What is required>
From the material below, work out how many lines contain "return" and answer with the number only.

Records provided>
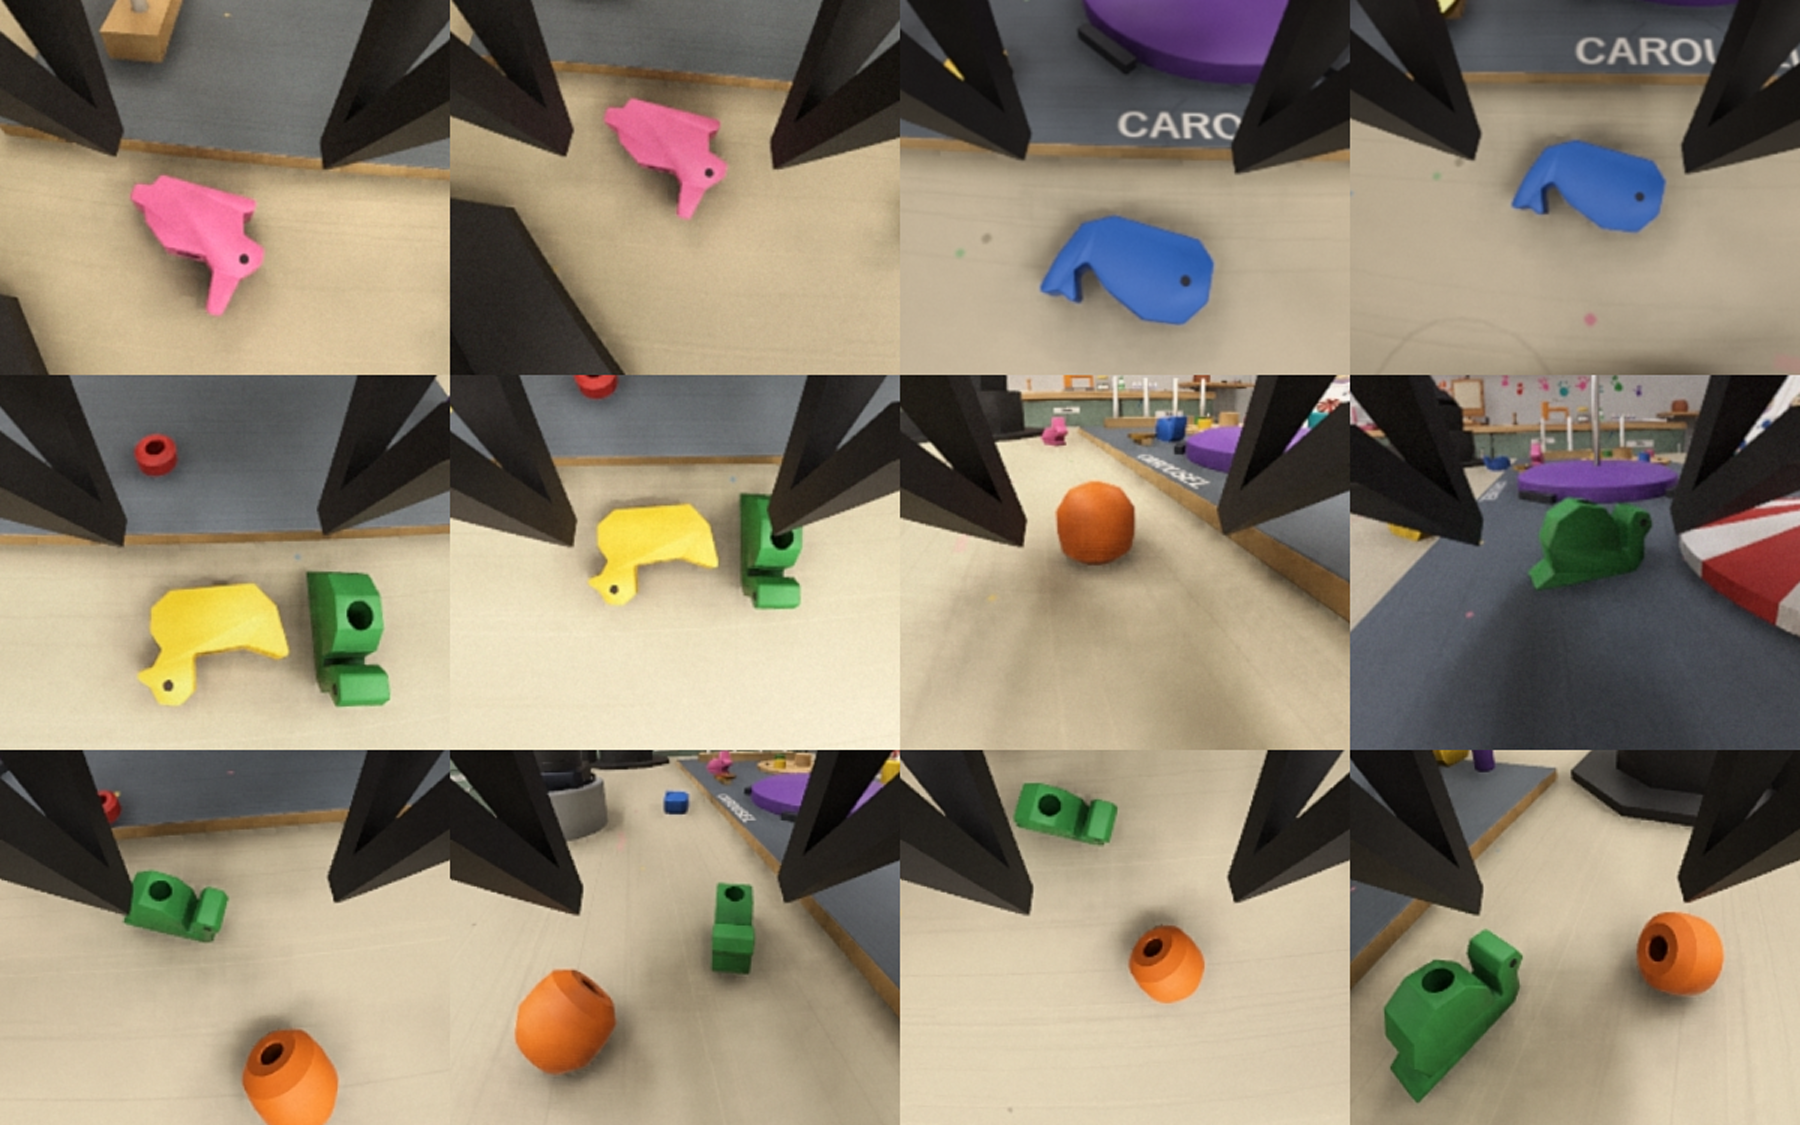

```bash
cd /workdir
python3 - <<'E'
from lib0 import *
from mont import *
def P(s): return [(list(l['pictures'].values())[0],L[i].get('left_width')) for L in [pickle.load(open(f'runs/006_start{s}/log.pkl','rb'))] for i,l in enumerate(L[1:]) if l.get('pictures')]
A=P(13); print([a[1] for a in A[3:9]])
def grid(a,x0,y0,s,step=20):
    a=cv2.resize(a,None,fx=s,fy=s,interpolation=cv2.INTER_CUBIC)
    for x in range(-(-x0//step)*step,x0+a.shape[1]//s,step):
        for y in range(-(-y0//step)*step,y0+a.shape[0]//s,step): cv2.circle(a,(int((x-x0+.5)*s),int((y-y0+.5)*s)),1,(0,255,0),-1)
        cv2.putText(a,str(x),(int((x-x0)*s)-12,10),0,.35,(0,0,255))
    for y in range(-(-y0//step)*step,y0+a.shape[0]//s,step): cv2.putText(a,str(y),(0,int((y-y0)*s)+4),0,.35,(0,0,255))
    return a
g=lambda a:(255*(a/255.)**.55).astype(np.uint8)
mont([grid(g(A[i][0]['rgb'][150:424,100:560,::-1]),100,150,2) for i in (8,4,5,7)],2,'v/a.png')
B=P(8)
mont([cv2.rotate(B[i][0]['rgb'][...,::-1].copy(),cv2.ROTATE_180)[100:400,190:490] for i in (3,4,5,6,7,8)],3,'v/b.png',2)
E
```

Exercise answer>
2